Albert Londres había viajado mucho y había escrito mucho. Había escrito sobre los hervideros de furia de los Balcanes y de Argelia, las trincheras de la primera guerra mundial, las barricadas de Rusia y de China, la trata de negros en Dakar y la trata de blancas en Buenos Aires, las penurias de los pescadores de perlas en Adén y el infierno de los presos en Cayena.
Una noche serena, cuando caminaba por las calles de Shangai, algo como un rayo lo golpeó con la violenta luz de la revelación.
Algún dios, supongo, le hizo ese favor, por gentileza o crueldad.

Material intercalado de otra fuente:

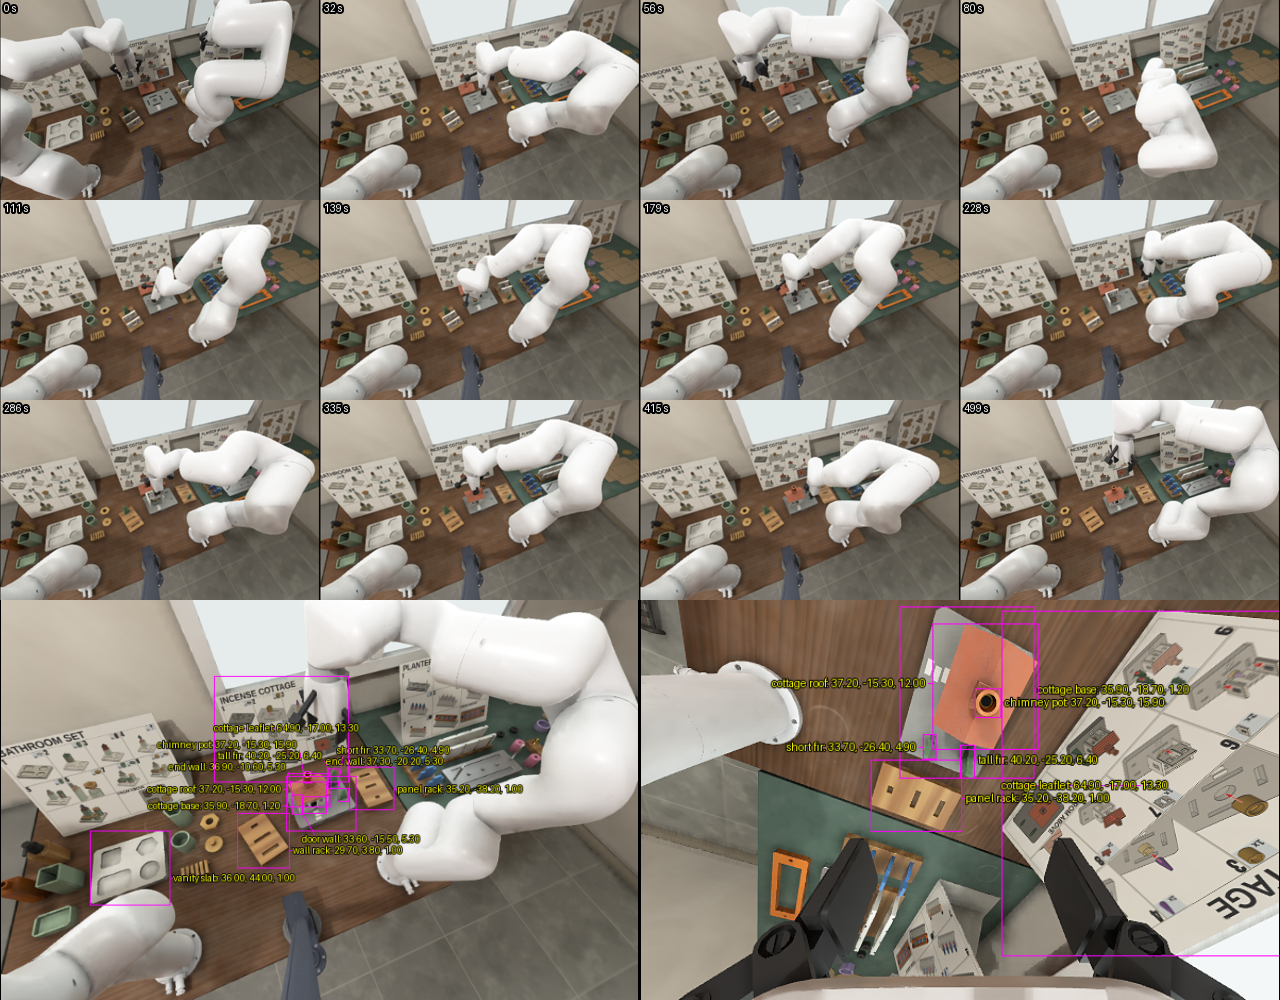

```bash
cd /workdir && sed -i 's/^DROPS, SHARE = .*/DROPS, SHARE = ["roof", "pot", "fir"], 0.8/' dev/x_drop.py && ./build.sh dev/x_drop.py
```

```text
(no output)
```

Desde entonces, no pudo comer ni dormir.
Todas las horas de su vigilia y de su sueño fueron consagradas a crear un libro que iba a ser el primero, aunque ya llevaba veinte libros publicados. Empezó a trabajar encerrado en su habitación de un hotel del puerto y continuó su tarea, fiebre sin pausa, metido en su camarote de un buque llamado Georges Philippar.
Al llegar a las aguas del mar Rojo, el buque se incendió. Albert no tuvo más remedio que salir a cubierta y a los empujones fue arrojado a un bote salvavidas. Ya el bote se estaba alejando del naufragio, cuando Albert se golpeó la frente, gritó ¡mi libro!, y se echó al agua. Nadando, llegó. Trepó como pudo al buque en llamas y se metió en el fuego, donde su libro ardía.
Y nunca más se supo de ninguno de los dos.